Here, we will approximate propeller powered aircraft as having approximately constant propulsive power with velocity -- and we will work in terms of the power curve. We would approximate jet powered aircraft as having approximately constant thrust with velocity -- and we would work in terms of the drag curve.

If you are on the front side of the curve, your increase in CL will drop Velocity and will increase CD but will lead to a reduction in drag/power required. At constant throttle, the aircraft will start to climb (as thrust is now greater than drag).

However, if you are on the back side of the curve, your increase in CL will drop velocity and will increase CD -- but drag/power required will increase. At constant throttle, the aircraft will start to descend (as thrust is now less than drag).

If, instead of holding the new elevator input constant, you were to simply pulse the elevator and let it return to its neutral position (assuming you were flying stick-free trimmed at the start).

The initial reaction would be similar -- the short-period would be excited, but would quickly damp out -- this would excite the phugoid, which would take longer to damp. At the end of the phugoid, you would return to essentially your initial velocity in steady level flight. Your altitude might be slightly lower or higher than your initial altitude. You would not be in a significant climb or descent -- you should return to your initial equilibrium condition.

The increase in angle of attack increases the lift and drag. The airplane will begin to climb. If the elevator control is small enough, and the pilot continues to hold it in without adjusting, the airplane will begin to oscillate around a new equilibrium in airspeed and climb rate. That is to say, the climb rate will increase, which slows the airspeed. The slower airspeed reduces the climb rate, which allows the airspeed to increase again, and the cycle starts again.

This repetitive cycle of cyclically varying pitch and airspeed is called "phugoid oscillations." Airplanes are intentionally designed to dampen phugoid oscillations, so the airplane will eventually reach a new equilibrium, corresponding to the traditional "climb" free-body diagram you are familiar with (or descent, depending on airspeed). How quickly it reaches the new equilibrium will depend on the plane.

Of course, if the elevator control is too large, the airspeed will continue to decay and the airplane will eventually stall.

• This assumes the pilot holds the elevator input, right? If he makes the input & then releases it, everything should damp out at about the same equilibrium conditions (maybe slightly higher altitude) as before, yes?
– Ralph J
Commented Apr 10, 2023 at 1:44
• @RalphJ Yes, my assumption here is that the pilot holds the input. Commented Apr 10, 2023 at 3:52

No weight (mass) is added. Assuming the elevator deflection is constant, this is what will happen.

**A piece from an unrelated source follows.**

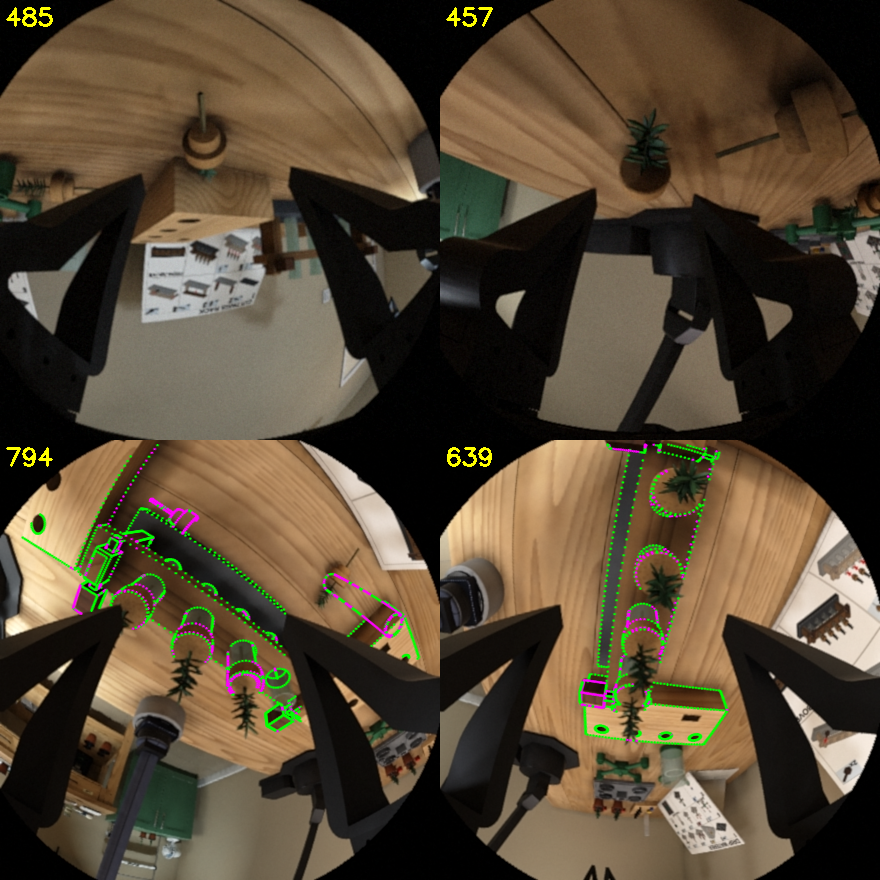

1. AOA will increase, causing an increase in Lift and Drag.
2. The increase in Lift, (greater than the weight), will cause the aircraft pitch flight path to increase, (it will begin to climb).
3. As pitch attitude continues to increase, (Climbing at increasing climb angle), the airspeed will decrease.
4. As airspeed decreases, the Lift will decrease.
5. When the aircraft, (climbing), has slowed sufficiently to the point where the Lift at its reduced airspeed is again equivilent to the weight, the aircraft climb angle will stop increasing.
6. The aircraft, still climbing, will slow even more, and lift will decrease even more, below the weight.
7. Lift now less than weight the climb angle will begin to decrease.
8. The airspeed will continue to decrease as the nose, (still climbing), pitches down.
9. When the descending nose reaches that pitch attitude necessary to maintain level flight, the airspeed will be below that necessary to generate 1 G of Lift, and the nose will continue to fall below level flight.
10. Nose below the horizon, the aircraft will descend, and airspeed will begin to increase.

Cycle will repeat, with smaller and smaller oscillations, until it stabilizes at a slower than original airspeed, (since you did not increase power, and the higher AOA will have increased induced drag). If you started this at an airspeed above L/D max, you will probably be in a slight climb. If you were below L/D max, you will probably be in a slight descent.